Once Upon a Second Chance
Page 21
“If you don’t want my attention, then you shouldn’t look so incredibly beautiful. It’s not fair to the other bride you know.”
Blush.
God damn it, he’s got to stop doing that!
I do admit that I look great. After lunch, all the girls spent two and a half hours in Bree’s suite getting pampered, polished, and primped by a team of hair stylists and makeup artists. My hair had been smoothed, curled, and pinned in such a way that looked super glam, yet effortless, and my makeup artist had airbrushed my face to utter perfection. And to think, until today, I didn’t even know there was such a thing as airbrush makeup.
“We agreed to keep apart,” I whisper, stifling a giggle as he bends forward and pretends to look further into the ballroom while actually brushing his nose across my cheek.
“Did we?” he says, making no move to stop.

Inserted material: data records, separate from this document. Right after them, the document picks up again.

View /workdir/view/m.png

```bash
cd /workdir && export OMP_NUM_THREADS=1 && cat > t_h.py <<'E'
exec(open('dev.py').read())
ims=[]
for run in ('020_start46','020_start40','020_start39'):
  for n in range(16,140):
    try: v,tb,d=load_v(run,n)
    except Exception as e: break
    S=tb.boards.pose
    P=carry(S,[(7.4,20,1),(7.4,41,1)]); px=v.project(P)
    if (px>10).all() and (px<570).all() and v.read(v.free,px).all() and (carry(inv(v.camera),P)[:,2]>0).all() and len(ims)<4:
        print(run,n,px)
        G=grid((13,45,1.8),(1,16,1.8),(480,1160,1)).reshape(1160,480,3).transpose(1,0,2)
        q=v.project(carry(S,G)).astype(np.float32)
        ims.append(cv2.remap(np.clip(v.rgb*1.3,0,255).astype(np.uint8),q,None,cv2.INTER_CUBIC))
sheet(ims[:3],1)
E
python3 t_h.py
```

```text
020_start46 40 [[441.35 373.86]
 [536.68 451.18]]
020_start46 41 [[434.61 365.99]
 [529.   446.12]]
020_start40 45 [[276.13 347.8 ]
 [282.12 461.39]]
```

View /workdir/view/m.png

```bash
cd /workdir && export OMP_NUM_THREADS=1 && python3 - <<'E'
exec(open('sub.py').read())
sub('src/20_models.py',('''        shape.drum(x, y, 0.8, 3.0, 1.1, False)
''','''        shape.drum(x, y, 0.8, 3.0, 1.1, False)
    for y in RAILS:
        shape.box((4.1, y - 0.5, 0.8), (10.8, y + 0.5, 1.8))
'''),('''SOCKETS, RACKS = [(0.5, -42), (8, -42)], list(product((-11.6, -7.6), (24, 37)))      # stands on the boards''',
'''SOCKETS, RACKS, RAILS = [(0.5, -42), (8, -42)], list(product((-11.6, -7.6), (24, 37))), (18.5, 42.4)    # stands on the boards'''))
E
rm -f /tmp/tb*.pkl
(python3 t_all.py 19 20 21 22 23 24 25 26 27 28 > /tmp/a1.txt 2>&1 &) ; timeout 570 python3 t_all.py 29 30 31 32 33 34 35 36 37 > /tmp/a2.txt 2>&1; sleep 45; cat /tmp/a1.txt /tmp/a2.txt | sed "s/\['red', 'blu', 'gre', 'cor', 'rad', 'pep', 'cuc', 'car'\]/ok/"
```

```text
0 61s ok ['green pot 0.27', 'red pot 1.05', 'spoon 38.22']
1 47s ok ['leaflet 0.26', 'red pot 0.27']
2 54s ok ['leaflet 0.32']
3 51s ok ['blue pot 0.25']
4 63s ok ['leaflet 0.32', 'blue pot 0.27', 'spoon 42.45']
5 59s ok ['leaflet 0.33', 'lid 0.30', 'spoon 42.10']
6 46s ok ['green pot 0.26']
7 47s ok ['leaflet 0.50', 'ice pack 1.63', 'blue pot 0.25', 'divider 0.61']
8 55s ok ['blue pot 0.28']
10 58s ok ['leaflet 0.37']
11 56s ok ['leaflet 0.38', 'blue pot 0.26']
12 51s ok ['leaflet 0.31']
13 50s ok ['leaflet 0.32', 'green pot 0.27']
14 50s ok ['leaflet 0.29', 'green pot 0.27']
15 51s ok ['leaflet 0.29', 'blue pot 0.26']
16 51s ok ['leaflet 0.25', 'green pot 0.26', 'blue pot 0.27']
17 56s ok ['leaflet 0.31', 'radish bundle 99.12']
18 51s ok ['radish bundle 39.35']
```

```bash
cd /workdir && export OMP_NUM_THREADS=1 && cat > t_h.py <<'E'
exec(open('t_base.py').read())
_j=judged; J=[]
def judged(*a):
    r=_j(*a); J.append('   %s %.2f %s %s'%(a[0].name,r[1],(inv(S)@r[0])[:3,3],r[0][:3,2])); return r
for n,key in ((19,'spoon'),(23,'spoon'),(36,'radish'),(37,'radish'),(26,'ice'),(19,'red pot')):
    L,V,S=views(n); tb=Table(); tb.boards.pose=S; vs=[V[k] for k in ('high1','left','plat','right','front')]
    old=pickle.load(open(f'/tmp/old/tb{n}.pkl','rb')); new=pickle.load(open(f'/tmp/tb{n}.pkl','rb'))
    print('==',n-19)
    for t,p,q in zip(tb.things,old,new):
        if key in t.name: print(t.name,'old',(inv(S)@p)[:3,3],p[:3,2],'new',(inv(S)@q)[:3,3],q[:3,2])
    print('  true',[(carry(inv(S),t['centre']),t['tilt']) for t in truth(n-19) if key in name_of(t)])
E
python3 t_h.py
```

“Yes. When are you going to tell Cathy?” I add, trying to distract him. We had agreed not to tell anyone, but Nick did say he would probably tell his sister before the night was out. She was family after all, and it’s not like she was going to tell anyone, so we figured it was safe.
“Whenever I have a minute. Probably during dinner when everyone is distracted.” His nose tickles my ear.
“You’re pushing your luck,” I tell him, grinning.
“I love you,” he says, ignoring me yet again.
“I love you, too, and now I’m leaving.” I turn and walk back toward the group, but not before glancing back in time to see him wink.
I make my way over to a crowd of women and pretend to listen to the conversation, all the while thinking about Cathy. She has been on my mind for most of the day actually, and now my fears were about to come true. She is going to find out about the wedding, and about me. He will have to tell her that I am the one he almost married eight years ago, that I am the one she has hated all these years for his sake. Much as I don’t want her to know, I realize it has to be done. After all, there isn’t really any other way Nick can justify marrying someone overnight.
What would she say?
Could she forgive me?
She made it abundantly clear that day on the beach that she had no warm feelings for me at all. Would that change now that Nick and I were married? Suddenly a painful knot forms in my stomach.
“Okay, everyone,” the wedding coordinator says, appearing out of nowhere. “We are ready to start the introductions. Line up with your partners, please.”
Derek appears by my side. “Mrs. Kerkley,” he says quietly, offering me his arm.
I take it and give his shoulder a punch with my free hand. “Will you stop calling me that! Someone is going to hear you! God, you’re as bad as he is!”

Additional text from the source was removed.